When he turns back to face you, the light catches the club. The end is damp.

“And. Uh. That’s one of the first techniques from the Ecchet method,” ID says. There’s sweat on his lip. He laughs like there’s a joke, then stops, rolls his eyes. “Though you already knew that, didn’t you? ‘least, I certainly hope you did! Basic history right there. Now, uh, I can go ahead and show you the second technique –”

“Not quite yet.” The martinet speaks up, and he goes quiet. His face’s going yellow again, but you don’t care why. There’s something jittering in you, like your pumpbiscuit but wrong: like there’s a sack full of moths in your digestion-sack, and if you open your mouth, they’re all going to fly out. The bodies still on the floor. It isn’t a troll anymore, not anymore, and the eyes are all yellow, like the absence of purple’s there to prove it.

The body’s still there, and the club’s damp.

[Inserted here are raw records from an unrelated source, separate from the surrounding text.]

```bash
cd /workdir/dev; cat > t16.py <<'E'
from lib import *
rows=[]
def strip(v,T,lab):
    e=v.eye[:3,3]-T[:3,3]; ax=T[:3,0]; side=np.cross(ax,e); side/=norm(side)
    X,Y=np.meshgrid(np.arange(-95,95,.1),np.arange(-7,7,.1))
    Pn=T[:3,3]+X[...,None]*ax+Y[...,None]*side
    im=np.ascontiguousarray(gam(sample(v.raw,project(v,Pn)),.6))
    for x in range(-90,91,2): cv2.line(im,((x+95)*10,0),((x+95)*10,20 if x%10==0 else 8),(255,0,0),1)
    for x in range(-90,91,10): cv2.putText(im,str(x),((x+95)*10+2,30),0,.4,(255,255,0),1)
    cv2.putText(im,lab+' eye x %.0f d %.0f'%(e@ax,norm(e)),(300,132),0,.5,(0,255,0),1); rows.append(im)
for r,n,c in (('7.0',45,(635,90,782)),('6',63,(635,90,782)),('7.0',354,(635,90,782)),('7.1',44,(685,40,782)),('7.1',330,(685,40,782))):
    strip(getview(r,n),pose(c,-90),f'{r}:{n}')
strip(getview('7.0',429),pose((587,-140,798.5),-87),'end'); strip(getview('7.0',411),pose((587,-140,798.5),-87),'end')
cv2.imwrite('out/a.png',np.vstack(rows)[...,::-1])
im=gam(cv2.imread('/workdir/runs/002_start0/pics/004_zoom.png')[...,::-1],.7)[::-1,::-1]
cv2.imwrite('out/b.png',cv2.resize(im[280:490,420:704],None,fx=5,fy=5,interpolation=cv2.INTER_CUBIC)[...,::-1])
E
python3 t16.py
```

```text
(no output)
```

The martinet clears her throat. She’s so much bigger up close, standing in front of all of you. She’s massive, and Taufik’s tense as a wire, and she isn’t even doing anything.

The moths are pushing at your throat, at your teeth, at your lips.

“As Conetl said,” she says, and behind her, ID twitches: “That was the first technique from the Ecchet method. It is one of the deadliest, one of the most efficient, and it is simple enough that it is the first that we teach every dancer. Anyone can perform it.”

“Would anyone care to try?’

The end of the club is damp, and in the harsh lights of the cull-pit, it looks like it’s glowing.

ID is looking right at you, eyes wide. Everything about him is saying you don’t have to do it.

“I want to try, highblood,” you burst out, eager, too loud, and behind her, he winces.